Aida Mahmudova (Aida Altay qızı Mahmudova) is an Azerbaijani artist. She is best known for being founder of YARAT Contemporary Art Space.

==Early life and education==
Mahmudova was born on 10 January 1982 in USSR. She is daughter to Nargiz Pashayeva and a niece of the vice president of Azerbaijan Mehriban Aliyeva. In 2006, she graduated from Central Saint Martins College of Art and Design in London with a BA Degree in Fine Art.

==Career==
In 2011, she founded YARAT, a not-for-profit contemporary art organisation based in Baku, Azerbaijan. Since 2012, Mahmudova has been Director of the Baku Museum of Modern Art.

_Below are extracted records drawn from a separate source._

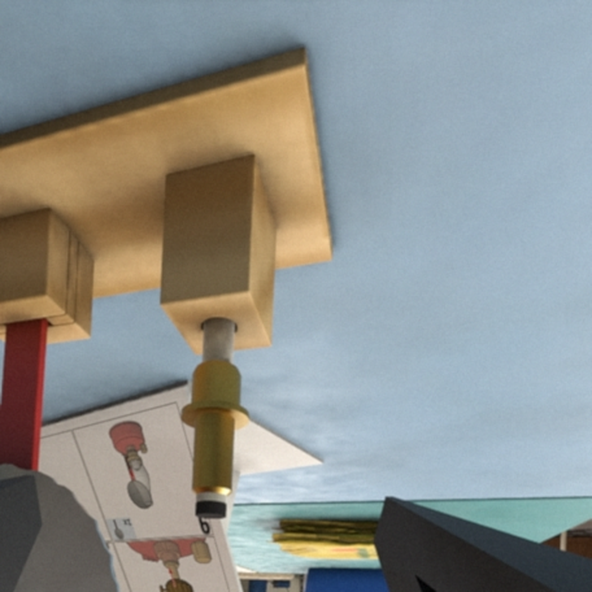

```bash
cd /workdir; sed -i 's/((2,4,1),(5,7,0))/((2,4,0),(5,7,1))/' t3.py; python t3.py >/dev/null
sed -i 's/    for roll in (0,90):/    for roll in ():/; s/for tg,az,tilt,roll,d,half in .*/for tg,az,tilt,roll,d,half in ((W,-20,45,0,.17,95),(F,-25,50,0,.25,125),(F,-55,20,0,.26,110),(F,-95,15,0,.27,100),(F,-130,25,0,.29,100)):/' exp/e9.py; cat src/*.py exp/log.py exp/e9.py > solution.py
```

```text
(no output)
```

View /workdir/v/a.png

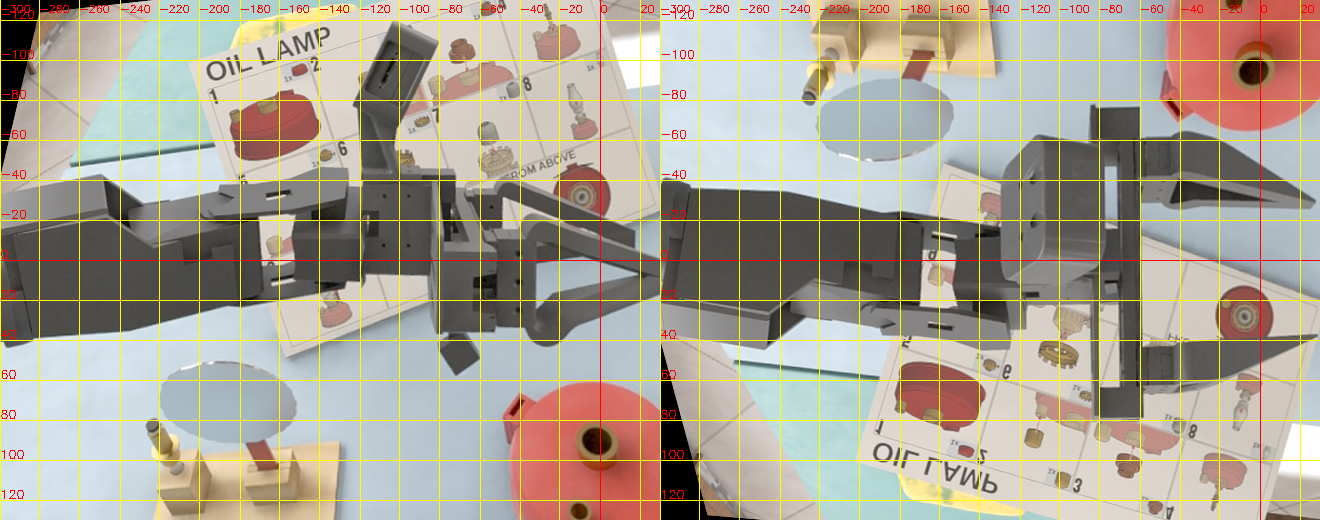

The same year she founded YAY Gallery, a social enterprise that is now operating as ARTIM Project Space. She works in installation, sculpture, and painting to capture forgotten and marginal corners of her rapidly modernising country. She has participated in exhibitions with other artists and her works have been exhibited internationally. In 2015, she had her first solo exhibition ‘Passing By’ in the US at the Leila Heller Gallery. Mahmudova's work has been shown at the 55th Venice Biennale for the group exhibition Love Me, Love Me Not (2013) and at the 56th Venice Biennale at the exhibition Vita Vitale curated by Artwise (2015). In 2021, her work was presented alongside others in the "Safar: Journey in the Middle East" exhibition by historian Farian Sabahi in Parma, Italy, showing the Middle East in the year before significant conflicts in the area began.

==Style==
Aida Mahmudova's works have been exhibited internationally and use various techniques and media. Despite a varied practice, the artist’s main focus remains her exploration of material as a tool for experimenting with and navigating the world she inhabits.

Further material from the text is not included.